MADRID – More than a third of patients with systemic sclerosis and intestinal symptoms have an increase in gastrointestinal tract bacteria, an alteration in the type of gut microbes present, or both, based on data from a French study presented at the annual European Congress of Rheumatology.
Small intestinal bacterial overgrowth (SIBO) was found to affect 14 (38%) of 37 patients included in the study. These patients had been recruited from a larger group of 120 scleroderma patients who complained of gastrointestinal symptoms over a 2-year period.
"SIBO can compromise patients’ quality of life and be responsible for mortality," study investigator Dr. Marie Tauber said. SIBO can cause GI symptoms such as bloating, diarrhea, malabsorption, weight loss, and malnutrition, which may have a significant impact on patients’ overall prognosis, she noted.
Dr. Tauber, a dermatologist who took part in the research as part of an internship within the rheumatology department of the Hôpital Cochin in Paris, explained the three goals of the study. The first was to examine the prevalence of SIBO in patients with systemic sclerosis exhibiting GI symptoms, and the second was to identify subsets of patients who might be at increased risk. A third goal was to observe the impact of optimal SIBO treatment on the patients’ conditions.
The median age of participants was 59 years, and 79% were women.

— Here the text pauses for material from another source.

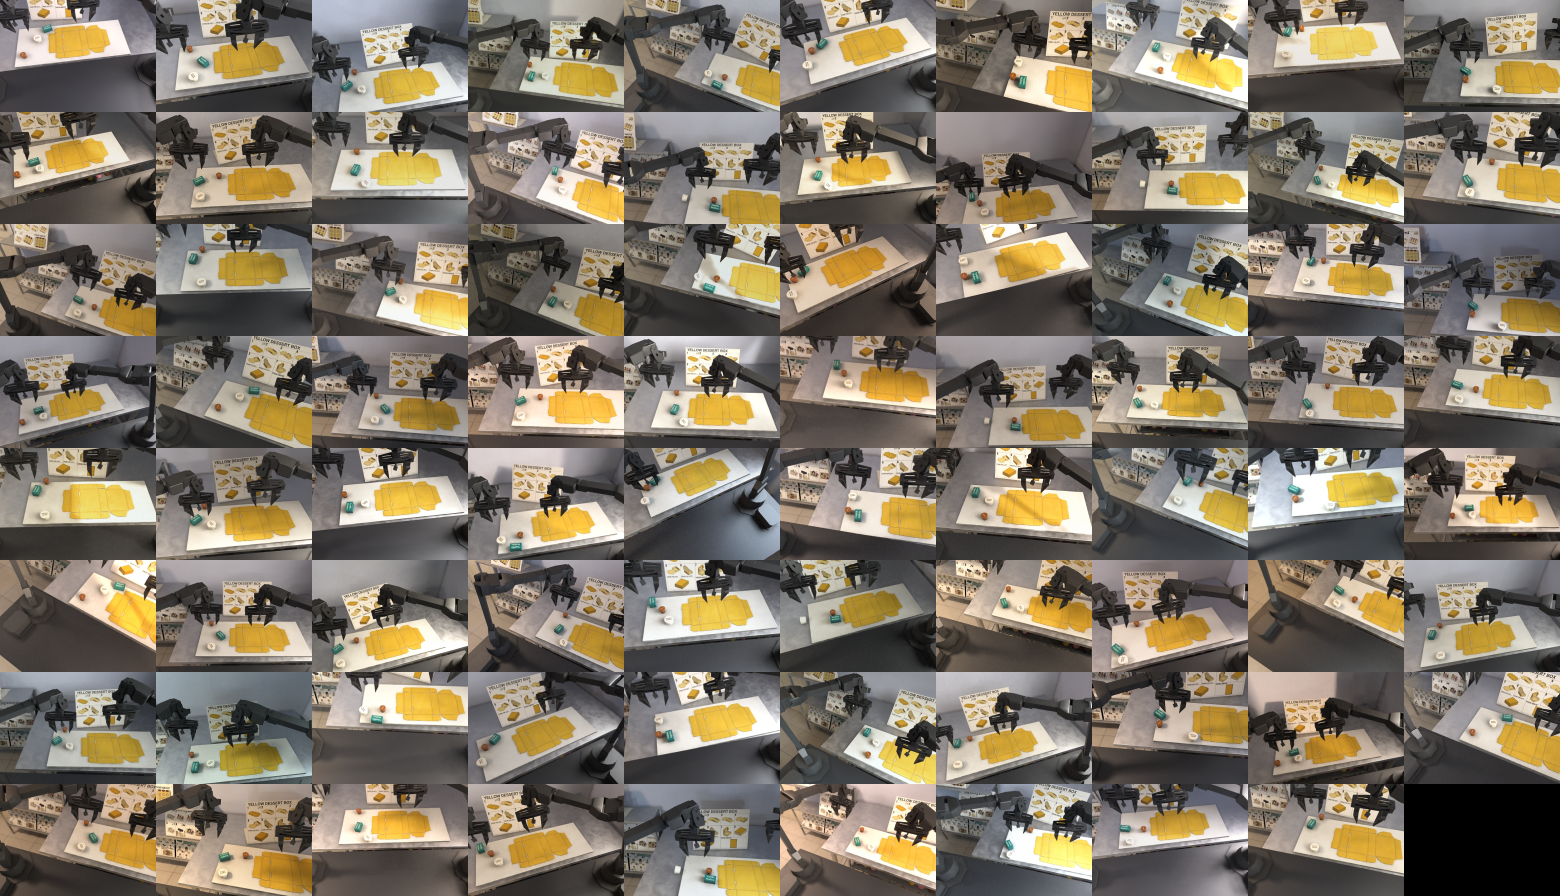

The median disease duration was approximately 10 years, and 49% of patients had diffuse cutaneous disease.
A diagnosis of SIBO was based on positive hydrogen and methane breath tests, and blood assays were used to assess the presence of malabsorption.
The researchers also administered two questionnaires – the generic SF-36 (Short Form 36) Health Survey and the disease-specific UCLA SCTC GIT (University of California, Los Angeles, Scleroderma Clinical Trial Consortium Gastrointestinal Tract Instrument) – to patients at the time of their breath testing visits.
All patients with SIBO were treated with a rotating regimen of amoxicillin, ciprofloxacin, and metronidazole, each given for 1 month at a time. Breath tests, as well as the UCLA SCTC GIT, were repeated. Fewer than 50% of patients had a negative breath test after antibody treatment, which highlighted a need to repeat the test after antibiotic treatment to determine whether a second course is required, Dr. Tauber noted.
Three clinical parameters separated patients with and without SIBO: longer disease duration (11 vs. 7 years; P = .02), lower prevalence of anti-topoisomerase I antibodies (Anti-Scl-70 Ab, 7% vs. 39%; P = .04), and higher prevalence of definite pulmonary arterial hypertension (PAH, 21% vs. 0%; P = .04).
Total UCLA SCTC GIT scores were higher in patients with SIBO than in those without it (0.79 vs. 0.31; P = .03). SIBO-affected patients also were more likely to have weight loss of 5% or more (43% vs. 8%; P = .03).
Given the small number of patients, it is difficult to draw firm conclusions from these data, and larger studies are needed, Dr. Tauber observed. However, the findings suggest that there may be factors associated with SIBO that could be targeted in an intervention program.
Two patients with SIBO died despite antibiotic treatment, which "underscores, unfortunately, the association between SIBO and mortality," Dr. Tauber said.
"To our knowledge, this is the first study using the UCLA SCTC GIT to identify patients at risk of SIBO in systemic sclerosis," and the data support the systematic use of this score, together with regular weight evaluation in these patients, she concluded.
Dr. Tauber had no financial conflicts to disclose.